Analyse
Dividendes : une certaine confusion il y a 7 ans - mardi 2 mars 2010
Vous attendez un dividende de "votre" entreprise. Mais rien ne vient. Frustrant ! Que devez-vous en penser ?

Interrogations des  investisseurs partagés entre «c’est le signe que la situation est difficile et le restera encore» et «l’entreprise conserve ses liquidités, c’est une sage décision en temps de crise». Entre le souci de rémunérer l’actionnaire et celui de préserver ses liquidités, l’entreprise est prise entre deux feux.  

Dividendes : quelles informations envoyées ?
· Le rôle du dividende est plus large que la rémunération de l’actionnaire. Il est le signal envoyé par l’entreprise quant à la marche de ses affaires et donc scruté avec attention. Très schématiquement, une entreprise qui s’estime capable d’améliorer ses résultats les prochaines années augmentera son dividende. C’est le choix fait il y a quelques semaines par l’assureur Zurich Financial Services qui a augmenté de 45 % son dividende pour 2009. A contrario, l’entreprise en difficulté ou voyant les nuages s’accumuler à l’horizon sera tentée de supprimer ou de réduire son dividende pour conserver ses liquidités et renforcer son bilan.  L’allemand Daimler a annoncé que l’actionnaire sera privé de dividende au titre de 2009 compte tenu de ses piètres résultats.
· Le dividende a donc une fonction de signal. La question de son interprétation est plus délicate et dépend pour une bonne part de la situation de l’entreprise. Ainsi, quand Daimler supprime son dividende 2009 tout en affirmant vouloir en distribuer de nouveau l’année prochaine, l’investisseur doit-il en déduire que les problèmes ne sont que temporaires ? Et jusqu’où doit-il doit faire confiance à l’entreprise ? Après tout, les banques ont été jusqu’à distribuer 60 % de leurs profits avant la crise.
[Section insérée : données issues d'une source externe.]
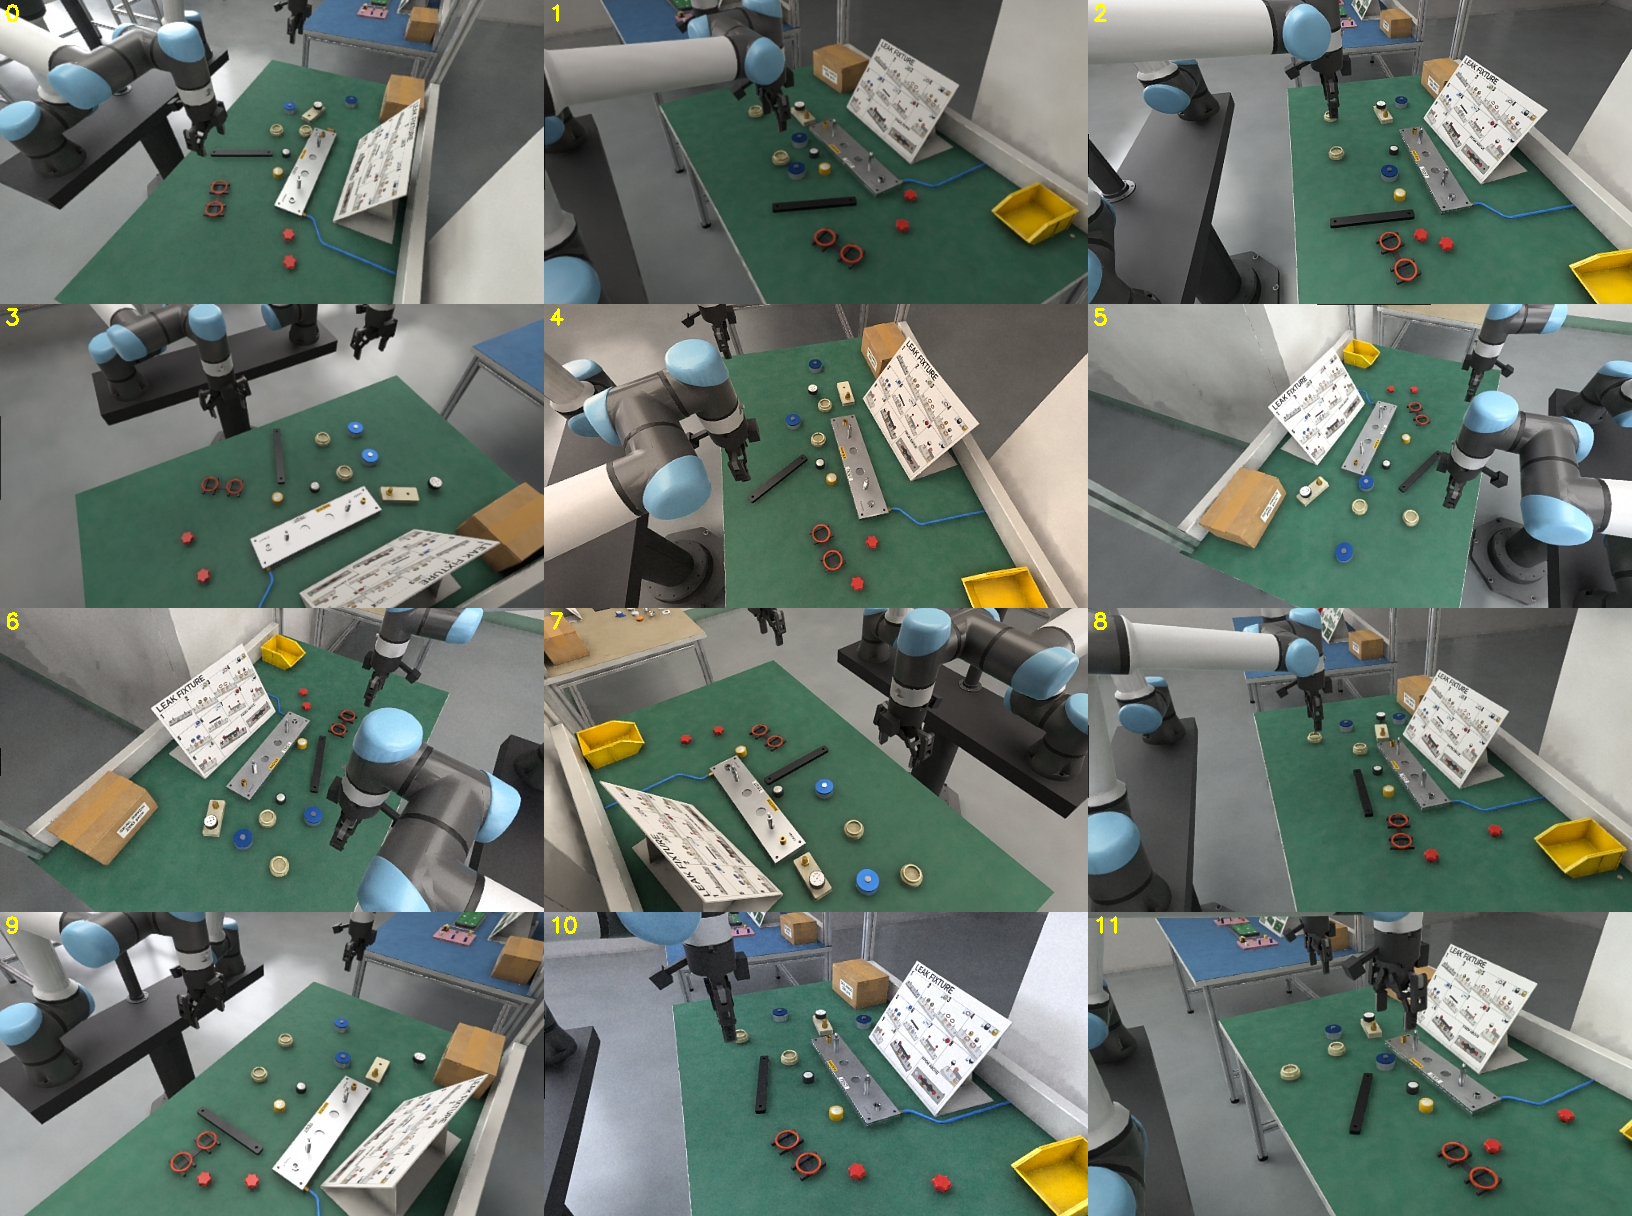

Celle-ci a permis de découvrir que les résultats dégagés par le secteur étaient de mauvaise qualité et le niveau de dividende intenable.  

Dividende en 2009, 2010 et 2011
Au titre de 2009, les entreprises de notre sélection pour la zone euro (hors valeurs financières) paieront un dividende en recul de 16 % par rapport à 2008. Sans aller jusqu’à supprimer leur dividende comme Daimler, elles préfèrent conserver des liquidités en réserve pour mieux renforcer leurs bilans et se désendetter à l’image de Lafarge (stabilité du dividende à 2 EUR) ou de Schneider qui réduit le sien à 2,05 EUR après trois années au-dessus des 3 EUR. Pour autant que nous n’assistions pas à une rechute de l’économie, la hausse attendue du dividende se montera à 9 %  pour 2010 et à 12 % pour 2011.  

Quels rendements ?
L’investisseur désireux de recevoir régulièrement un dividende s’intéresse aux rendements des titres. Pour nombre d’entreprises, les rendements (rapport entre le dividende et le cours de bourse) de 2009 n’ont plus grand chose à voir avec ceux de l’année dernière. Soit leur dividende a été largement raboté comme pour la Société Générale (de 1,1 à 0,25 EUR), soit le cours est remonté rapidement comme pour LVMH, réduisant le rendement. Des actions à l’achat dans notre sélection offrent encore des rendements élevés même si nous n’en faisons pas un critère unique de sélection. C’est le cas notamment de GlaxoSmithKline (5 % brut), EDP Renovaveis (4,8 %) DuPont (4,9 %) ou encore Zurich Financial Services (6 %). Au niveau sectoriel, c’est le secteur télécom qui se montre le plus généreux avec des rendements supérieurs à 5 %.